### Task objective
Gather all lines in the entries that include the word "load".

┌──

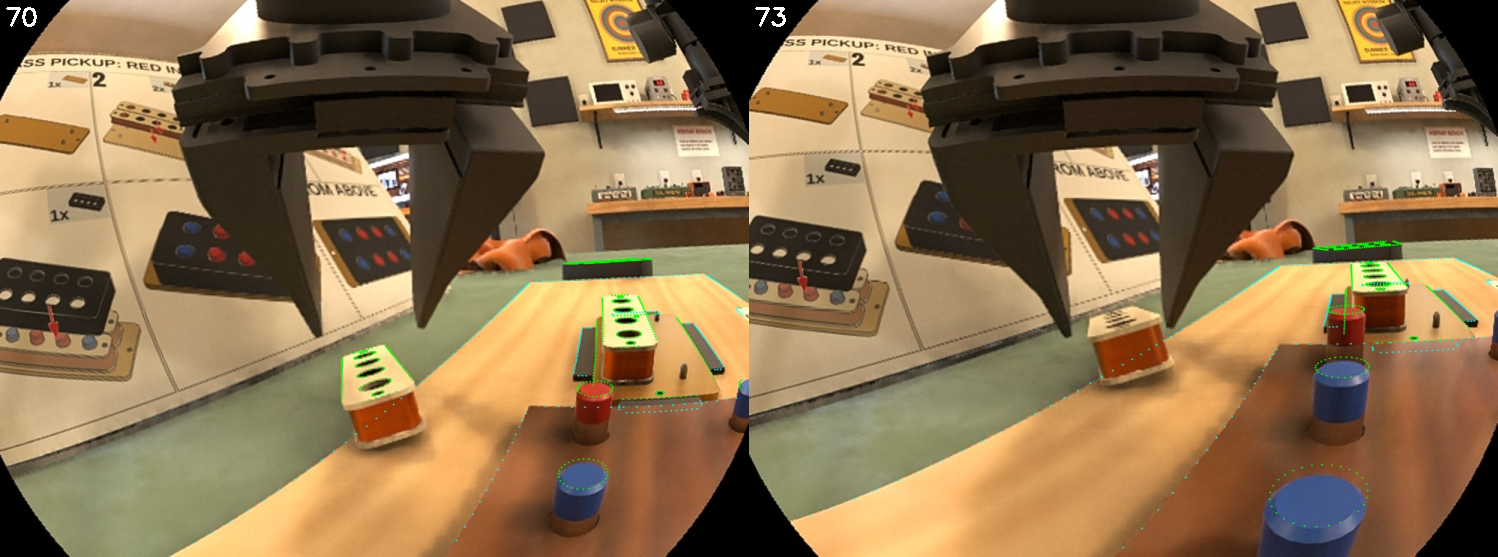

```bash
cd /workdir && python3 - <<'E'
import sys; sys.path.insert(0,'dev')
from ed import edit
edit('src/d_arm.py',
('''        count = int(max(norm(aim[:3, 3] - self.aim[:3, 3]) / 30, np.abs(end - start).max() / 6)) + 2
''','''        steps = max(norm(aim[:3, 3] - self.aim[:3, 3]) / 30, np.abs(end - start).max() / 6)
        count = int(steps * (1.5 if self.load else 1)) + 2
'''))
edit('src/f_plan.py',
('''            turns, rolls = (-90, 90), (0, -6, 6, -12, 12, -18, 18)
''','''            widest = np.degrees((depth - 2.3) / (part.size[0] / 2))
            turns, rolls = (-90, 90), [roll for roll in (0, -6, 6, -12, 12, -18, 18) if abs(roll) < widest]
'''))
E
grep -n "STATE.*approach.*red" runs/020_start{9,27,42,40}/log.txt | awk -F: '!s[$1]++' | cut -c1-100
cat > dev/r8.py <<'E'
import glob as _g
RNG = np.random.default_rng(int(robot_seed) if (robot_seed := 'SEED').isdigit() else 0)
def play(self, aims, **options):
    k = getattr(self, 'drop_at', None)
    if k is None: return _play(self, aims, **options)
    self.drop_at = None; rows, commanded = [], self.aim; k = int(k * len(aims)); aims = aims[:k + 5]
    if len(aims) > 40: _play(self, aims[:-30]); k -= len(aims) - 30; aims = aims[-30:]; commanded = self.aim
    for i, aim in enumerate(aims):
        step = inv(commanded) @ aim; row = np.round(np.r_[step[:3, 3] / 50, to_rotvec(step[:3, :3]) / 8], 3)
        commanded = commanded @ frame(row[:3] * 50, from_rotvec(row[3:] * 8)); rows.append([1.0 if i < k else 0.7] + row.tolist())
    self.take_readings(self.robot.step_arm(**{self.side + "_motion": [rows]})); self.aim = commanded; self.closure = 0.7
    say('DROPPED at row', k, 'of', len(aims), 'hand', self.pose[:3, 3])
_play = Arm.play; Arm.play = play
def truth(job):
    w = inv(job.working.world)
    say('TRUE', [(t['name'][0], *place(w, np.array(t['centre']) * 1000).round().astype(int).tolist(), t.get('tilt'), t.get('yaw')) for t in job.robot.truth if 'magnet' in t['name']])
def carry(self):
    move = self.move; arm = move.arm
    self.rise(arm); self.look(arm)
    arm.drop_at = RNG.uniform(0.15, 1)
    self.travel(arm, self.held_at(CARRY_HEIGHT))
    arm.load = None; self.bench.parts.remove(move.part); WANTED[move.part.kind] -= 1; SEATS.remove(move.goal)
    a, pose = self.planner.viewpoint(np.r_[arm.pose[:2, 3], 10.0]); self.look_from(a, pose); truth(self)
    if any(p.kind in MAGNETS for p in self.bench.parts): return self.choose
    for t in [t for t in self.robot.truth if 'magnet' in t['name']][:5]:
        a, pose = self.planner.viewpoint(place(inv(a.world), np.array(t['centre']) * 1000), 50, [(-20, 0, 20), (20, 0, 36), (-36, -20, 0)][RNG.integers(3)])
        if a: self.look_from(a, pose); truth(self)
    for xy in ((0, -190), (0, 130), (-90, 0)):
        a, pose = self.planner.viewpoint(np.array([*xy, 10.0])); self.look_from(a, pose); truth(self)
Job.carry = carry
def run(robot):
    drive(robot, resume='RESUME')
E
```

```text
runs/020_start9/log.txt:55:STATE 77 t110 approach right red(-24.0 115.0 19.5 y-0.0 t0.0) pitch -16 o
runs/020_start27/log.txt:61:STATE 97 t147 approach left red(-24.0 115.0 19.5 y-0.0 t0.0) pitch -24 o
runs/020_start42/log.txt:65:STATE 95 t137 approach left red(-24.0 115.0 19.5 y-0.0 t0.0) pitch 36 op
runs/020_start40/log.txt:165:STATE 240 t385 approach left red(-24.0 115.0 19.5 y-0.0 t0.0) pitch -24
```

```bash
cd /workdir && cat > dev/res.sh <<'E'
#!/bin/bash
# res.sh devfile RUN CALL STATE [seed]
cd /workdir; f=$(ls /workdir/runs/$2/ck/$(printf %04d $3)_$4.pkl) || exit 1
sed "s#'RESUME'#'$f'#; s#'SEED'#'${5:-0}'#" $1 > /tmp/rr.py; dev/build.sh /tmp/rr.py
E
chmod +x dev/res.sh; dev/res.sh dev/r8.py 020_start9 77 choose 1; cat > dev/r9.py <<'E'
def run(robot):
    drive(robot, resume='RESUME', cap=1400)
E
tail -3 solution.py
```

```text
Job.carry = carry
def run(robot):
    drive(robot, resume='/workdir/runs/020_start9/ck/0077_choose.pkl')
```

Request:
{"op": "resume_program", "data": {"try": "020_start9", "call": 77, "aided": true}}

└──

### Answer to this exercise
        count = int(steps * (1.5 if self.load else 1)) + 2
    arm.load = None; self.bench.parts.remove(move.part); WANTED[move.part.kind] -= 1; SEATS.remove(move.goal)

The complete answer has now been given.